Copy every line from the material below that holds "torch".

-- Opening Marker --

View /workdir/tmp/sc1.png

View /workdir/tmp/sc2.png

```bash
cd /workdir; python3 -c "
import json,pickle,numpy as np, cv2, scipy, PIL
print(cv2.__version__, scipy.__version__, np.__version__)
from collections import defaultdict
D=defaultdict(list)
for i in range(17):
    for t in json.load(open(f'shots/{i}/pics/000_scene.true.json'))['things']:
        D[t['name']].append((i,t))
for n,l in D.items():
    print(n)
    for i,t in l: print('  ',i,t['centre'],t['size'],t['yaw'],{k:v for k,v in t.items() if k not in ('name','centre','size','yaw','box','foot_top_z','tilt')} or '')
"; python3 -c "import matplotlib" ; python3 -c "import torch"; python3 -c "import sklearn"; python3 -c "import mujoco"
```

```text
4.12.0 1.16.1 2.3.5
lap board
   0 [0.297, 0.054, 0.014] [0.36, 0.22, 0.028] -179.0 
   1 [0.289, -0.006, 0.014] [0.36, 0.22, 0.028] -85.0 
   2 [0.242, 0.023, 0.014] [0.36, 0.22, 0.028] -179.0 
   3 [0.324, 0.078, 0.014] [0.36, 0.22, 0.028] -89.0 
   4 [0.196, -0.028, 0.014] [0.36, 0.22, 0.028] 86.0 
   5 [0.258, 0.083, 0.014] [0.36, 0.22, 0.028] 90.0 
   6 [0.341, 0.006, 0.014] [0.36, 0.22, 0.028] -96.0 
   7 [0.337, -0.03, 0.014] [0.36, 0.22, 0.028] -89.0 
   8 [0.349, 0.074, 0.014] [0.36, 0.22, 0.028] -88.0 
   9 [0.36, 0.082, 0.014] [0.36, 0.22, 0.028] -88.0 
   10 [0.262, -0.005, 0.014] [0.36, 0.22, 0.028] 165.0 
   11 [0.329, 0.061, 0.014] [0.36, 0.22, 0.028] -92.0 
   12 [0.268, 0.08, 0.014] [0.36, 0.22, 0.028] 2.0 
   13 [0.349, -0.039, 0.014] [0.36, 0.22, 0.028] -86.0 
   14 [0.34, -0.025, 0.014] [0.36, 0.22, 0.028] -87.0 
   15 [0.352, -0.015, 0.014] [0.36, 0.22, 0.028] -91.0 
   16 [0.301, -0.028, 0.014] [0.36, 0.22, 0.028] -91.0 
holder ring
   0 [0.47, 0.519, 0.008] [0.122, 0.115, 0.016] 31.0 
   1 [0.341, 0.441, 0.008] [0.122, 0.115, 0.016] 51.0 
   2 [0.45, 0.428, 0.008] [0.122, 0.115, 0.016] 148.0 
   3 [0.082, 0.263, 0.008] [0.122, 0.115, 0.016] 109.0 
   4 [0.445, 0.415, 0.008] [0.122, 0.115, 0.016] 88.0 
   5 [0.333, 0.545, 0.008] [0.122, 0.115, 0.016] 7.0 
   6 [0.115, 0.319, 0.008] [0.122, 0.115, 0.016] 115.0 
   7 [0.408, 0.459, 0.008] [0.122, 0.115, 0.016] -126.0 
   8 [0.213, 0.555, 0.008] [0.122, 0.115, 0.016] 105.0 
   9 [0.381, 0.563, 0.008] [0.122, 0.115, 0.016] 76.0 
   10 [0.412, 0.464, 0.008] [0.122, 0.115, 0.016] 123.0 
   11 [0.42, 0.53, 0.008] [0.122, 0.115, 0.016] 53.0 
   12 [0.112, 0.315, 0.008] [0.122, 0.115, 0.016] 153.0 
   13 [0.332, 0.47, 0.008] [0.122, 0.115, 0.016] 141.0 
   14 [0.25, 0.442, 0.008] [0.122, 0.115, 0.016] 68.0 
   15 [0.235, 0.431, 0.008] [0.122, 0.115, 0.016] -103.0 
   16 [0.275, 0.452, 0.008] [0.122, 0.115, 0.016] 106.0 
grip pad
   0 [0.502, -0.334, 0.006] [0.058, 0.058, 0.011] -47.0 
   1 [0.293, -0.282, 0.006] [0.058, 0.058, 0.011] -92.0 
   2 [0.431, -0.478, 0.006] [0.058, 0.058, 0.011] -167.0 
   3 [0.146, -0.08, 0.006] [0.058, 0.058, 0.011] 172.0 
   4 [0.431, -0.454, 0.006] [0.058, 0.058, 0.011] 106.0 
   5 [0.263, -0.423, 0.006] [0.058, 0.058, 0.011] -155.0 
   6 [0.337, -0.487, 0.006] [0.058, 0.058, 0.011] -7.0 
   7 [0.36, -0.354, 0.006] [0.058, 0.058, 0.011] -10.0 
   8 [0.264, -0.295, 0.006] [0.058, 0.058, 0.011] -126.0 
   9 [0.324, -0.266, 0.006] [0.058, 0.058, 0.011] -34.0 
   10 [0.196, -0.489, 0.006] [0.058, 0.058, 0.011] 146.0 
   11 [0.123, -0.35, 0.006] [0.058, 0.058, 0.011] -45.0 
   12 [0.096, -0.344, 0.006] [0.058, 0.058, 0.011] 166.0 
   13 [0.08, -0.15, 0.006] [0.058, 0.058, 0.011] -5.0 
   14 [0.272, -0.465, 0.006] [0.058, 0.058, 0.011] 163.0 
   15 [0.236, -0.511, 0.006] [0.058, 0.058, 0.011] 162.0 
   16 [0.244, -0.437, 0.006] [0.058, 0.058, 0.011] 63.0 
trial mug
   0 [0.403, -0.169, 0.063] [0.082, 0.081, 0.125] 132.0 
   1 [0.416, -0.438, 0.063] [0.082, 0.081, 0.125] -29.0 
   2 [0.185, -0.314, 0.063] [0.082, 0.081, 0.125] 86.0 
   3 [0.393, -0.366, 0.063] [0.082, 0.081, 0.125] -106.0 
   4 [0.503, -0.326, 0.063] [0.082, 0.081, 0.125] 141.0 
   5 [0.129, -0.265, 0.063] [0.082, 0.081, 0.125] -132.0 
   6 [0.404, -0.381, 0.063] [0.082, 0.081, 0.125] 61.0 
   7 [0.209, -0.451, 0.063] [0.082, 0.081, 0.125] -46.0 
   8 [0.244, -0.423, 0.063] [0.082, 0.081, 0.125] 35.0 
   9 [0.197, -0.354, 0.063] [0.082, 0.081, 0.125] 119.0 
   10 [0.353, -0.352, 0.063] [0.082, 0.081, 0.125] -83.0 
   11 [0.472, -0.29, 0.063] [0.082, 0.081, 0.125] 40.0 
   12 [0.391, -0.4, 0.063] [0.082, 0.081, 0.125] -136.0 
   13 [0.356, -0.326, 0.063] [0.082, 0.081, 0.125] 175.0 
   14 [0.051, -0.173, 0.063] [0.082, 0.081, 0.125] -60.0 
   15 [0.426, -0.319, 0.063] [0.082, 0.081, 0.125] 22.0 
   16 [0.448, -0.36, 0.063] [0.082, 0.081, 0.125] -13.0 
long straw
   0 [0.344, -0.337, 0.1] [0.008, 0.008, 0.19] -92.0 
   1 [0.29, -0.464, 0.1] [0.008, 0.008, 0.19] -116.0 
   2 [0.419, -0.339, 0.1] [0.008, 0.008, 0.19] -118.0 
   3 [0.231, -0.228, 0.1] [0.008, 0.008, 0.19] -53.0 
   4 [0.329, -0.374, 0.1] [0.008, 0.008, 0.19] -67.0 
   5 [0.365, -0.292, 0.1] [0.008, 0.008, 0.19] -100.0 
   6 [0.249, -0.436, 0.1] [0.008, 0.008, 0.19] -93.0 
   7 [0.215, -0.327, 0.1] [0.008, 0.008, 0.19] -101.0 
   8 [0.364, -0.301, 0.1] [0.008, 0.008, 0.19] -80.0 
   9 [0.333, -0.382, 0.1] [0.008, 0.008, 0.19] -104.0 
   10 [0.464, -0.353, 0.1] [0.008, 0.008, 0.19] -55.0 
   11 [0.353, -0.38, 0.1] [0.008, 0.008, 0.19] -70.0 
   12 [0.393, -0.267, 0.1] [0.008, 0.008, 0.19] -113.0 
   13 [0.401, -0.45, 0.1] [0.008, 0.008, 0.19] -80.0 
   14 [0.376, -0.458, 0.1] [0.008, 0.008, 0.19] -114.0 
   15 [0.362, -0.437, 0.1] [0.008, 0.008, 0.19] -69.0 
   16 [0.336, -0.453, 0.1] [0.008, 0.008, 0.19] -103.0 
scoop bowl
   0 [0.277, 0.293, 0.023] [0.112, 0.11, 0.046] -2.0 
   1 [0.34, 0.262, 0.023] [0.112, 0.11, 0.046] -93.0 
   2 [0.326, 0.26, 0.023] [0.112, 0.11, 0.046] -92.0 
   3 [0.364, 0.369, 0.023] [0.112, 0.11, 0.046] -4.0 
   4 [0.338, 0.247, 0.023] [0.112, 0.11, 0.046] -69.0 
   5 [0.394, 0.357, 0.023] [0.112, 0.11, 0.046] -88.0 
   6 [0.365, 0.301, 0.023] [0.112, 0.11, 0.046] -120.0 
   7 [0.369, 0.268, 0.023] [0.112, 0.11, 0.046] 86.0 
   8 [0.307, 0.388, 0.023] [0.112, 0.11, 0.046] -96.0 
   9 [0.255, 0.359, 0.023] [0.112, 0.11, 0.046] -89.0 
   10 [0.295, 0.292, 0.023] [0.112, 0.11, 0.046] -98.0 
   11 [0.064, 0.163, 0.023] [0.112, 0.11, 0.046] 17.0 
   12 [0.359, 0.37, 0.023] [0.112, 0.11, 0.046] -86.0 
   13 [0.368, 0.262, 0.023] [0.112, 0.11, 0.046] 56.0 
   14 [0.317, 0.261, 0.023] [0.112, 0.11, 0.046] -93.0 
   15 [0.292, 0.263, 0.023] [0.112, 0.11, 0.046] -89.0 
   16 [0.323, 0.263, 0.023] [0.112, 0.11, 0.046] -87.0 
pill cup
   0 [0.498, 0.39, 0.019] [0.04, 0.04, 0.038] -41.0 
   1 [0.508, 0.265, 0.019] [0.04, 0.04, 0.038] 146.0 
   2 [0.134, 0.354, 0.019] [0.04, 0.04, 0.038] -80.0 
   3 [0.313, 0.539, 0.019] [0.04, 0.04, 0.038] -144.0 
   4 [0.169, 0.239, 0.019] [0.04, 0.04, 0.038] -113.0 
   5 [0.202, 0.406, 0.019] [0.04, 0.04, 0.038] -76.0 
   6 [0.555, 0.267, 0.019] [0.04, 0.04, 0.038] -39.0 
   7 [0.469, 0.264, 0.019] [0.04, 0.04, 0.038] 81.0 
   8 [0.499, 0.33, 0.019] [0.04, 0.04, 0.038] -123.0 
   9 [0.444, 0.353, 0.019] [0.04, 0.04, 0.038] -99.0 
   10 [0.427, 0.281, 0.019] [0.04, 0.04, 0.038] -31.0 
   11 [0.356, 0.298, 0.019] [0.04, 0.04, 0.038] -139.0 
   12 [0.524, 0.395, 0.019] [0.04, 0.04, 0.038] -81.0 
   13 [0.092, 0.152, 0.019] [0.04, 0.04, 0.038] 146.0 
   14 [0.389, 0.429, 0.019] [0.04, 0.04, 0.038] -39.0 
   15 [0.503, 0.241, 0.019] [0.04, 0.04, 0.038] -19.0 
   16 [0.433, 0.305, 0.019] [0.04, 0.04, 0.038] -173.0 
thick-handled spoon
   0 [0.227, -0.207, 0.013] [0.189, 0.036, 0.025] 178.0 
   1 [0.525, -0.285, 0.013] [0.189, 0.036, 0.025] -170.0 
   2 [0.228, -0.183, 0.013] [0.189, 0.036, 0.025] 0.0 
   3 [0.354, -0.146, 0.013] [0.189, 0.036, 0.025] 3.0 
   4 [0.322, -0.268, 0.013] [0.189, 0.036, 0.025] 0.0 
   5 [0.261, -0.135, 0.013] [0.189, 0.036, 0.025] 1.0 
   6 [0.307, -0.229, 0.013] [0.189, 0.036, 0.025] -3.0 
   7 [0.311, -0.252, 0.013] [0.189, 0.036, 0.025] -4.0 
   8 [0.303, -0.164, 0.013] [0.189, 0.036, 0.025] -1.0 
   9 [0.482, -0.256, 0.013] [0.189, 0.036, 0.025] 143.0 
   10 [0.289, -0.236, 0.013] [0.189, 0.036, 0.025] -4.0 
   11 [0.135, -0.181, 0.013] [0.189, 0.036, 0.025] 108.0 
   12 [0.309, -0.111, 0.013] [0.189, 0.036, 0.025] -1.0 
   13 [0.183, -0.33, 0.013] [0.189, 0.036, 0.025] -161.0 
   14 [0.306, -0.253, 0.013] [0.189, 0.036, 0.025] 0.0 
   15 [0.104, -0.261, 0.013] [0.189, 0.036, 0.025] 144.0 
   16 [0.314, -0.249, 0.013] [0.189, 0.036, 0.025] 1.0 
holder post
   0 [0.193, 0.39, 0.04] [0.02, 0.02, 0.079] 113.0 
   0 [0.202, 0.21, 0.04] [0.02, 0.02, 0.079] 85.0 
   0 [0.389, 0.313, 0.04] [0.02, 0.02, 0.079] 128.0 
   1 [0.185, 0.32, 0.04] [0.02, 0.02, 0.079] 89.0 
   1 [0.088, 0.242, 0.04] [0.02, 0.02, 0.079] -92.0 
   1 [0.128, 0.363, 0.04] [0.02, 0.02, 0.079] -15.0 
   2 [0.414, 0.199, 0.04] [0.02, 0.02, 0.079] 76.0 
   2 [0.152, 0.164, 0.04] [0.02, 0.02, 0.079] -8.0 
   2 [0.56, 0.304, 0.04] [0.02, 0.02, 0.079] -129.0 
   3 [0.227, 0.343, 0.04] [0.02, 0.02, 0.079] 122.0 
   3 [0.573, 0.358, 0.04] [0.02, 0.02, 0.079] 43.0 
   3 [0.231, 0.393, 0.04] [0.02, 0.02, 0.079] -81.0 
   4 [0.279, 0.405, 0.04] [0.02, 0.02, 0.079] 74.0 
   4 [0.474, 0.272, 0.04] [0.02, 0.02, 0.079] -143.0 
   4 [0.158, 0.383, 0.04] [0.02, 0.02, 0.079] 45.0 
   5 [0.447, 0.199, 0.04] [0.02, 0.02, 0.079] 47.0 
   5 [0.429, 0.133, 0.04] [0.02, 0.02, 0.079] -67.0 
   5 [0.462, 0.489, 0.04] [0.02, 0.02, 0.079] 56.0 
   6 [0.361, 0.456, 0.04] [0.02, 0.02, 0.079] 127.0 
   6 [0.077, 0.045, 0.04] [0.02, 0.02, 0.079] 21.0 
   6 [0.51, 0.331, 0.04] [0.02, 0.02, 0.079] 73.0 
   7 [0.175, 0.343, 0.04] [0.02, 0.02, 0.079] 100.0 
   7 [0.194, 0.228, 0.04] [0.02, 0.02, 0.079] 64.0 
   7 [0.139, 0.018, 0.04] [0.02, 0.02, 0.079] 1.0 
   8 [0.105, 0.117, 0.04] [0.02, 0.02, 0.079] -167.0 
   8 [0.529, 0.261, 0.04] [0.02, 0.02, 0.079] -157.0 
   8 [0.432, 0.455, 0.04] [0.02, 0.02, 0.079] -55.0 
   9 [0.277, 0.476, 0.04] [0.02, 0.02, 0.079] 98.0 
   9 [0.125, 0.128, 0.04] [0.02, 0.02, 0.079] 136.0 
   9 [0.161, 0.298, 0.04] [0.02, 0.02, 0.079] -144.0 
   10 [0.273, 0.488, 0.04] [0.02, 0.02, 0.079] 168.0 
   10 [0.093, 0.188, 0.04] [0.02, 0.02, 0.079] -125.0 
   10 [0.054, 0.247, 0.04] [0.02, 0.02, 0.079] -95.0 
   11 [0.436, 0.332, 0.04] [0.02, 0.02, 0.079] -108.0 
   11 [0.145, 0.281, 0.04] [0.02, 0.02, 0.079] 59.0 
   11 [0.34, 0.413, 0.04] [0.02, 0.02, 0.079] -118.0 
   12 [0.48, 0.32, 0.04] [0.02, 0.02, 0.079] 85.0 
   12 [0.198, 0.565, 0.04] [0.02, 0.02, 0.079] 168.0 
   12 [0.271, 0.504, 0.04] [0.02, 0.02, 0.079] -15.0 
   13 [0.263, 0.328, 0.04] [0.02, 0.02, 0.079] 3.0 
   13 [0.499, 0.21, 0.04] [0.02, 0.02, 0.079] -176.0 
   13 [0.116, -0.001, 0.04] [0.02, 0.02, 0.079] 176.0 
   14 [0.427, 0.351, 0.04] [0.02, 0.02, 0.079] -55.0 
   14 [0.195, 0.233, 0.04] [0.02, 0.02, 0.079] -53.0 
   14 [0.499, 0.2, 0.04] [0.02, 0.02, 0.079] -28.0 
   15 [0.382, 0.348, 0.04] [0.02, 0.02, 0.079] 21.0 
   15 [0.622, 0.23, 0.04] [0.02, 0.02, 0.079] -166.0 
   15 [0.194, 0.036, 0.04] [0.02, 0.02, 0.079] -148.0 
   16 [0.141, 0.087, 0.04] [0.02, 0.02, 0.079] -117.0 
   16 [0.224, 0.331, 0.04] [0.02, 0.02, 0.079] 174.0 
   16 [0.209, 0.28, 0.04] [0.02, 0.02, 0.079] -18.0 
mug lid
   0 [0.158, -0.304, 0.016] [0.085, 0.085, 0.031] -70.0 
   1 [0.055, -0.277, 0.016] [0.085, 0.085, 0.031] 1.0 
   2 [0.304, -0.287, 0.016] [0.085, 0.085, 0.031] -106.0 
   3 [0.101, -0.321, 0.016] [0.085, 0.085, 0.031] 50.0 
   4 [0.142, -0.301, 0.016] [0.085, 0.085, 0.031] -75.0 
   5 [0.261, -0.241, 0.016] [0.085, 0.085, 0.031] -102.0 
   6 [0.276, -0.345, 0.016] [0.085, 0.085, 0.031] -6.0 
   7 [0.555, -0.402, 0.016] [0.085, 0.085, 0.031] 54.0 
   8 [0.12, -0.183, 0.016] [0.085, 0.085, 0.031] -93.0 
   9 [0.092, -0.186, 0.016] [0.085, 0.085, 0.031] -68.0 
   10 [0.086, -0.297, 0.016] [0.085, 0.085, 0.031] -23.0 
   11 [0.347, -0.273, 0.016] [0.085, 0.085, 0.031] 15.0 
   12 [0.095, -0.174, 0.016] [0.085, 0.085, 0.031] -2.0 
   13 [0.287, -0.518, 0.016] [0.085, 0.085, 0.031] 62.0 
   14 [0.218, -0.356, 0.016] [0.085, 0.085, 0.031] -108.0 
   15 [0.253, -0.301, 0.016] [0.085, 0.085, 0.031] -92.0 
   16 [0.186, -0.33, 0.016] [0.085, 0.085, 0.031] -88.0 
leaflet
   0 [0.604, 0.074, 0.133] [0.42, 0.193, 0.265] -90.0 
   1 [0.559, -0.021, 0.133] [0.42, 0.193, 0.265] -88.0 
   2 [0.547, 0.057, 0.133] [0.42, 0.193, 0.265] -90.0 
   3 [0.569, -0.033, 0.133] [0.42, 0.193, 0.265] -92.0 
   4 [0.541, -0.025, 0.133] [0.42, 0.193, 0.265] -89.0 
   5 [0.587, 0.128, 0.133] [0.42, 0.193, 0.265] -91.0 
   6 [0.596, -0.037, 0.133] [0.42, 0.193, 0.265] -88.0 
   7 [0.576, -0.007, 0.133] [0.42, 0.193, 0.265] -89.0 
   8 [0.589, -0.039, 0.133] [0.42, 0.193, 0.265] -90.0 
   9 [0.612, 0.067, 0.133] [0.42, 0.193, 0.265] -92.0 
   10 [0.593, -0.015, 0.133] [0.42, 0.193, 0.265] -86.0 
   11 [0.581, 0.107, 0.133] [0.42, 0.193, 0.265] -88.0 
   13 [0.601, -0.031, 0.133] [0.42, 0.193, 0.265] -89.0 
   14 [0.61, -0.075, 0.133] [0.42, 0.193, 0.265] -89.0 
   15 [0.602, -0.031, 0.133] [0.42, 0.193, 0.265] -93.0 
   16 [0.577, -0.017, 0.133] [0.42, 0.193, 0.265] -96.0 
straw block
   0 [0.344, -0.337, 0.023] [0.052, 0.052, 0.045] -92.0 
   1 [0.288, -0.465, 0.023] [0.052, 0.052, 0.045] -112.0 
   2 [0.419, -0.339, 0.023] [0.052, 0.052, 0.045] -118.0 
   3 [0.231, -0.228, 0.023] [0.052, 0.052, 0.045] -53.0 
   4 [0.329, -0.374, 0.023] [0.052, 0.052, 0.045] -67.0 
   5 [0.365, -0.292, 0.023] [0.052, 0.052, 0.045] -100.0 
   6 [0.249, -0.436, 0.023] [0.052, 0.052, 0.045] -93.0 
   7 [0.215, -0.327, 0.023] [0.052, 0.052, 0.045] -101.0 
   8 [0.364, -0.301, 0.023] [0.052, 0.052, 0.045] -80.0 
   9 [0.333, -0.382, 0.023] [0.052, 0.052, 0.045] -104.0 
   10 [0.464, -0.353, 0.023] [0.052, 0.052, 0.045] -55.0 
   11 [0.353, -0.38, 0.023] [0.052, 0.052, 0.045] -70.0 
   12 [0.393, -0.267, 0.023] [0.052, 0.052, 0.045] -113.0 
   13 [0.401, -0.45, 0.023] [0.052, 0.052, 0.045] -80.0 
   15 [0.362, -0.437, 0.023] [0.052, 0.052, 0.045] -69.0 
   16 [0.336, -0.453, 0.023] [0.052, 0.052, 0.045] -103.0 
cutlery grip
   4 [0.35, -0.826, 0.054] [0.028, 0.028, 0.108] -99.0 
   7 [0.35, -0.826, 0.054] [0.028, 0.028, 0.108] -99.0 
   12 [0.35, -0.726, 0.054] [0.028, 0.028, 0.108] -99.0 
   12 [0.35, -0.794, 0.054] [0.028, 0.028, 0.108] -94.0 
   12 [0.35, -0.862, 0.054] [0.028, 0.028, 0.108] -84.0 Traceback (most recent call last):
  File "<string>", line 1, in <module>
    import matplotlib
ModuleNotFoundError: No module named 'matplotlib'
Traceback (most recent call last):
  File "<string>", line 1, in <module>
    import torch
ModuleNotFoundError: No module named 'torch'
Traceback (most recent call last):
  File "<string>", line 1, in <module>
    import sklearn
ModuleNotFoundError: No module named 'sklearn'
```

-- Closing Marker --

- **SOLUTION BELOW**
"; python3 -c "import matplotlib" ; python3 -c "import torch"; python3 -c "import sklearn"; python3 -c "import mujoco"
    import torch
ModuleNotFoundError: No module named 'torch'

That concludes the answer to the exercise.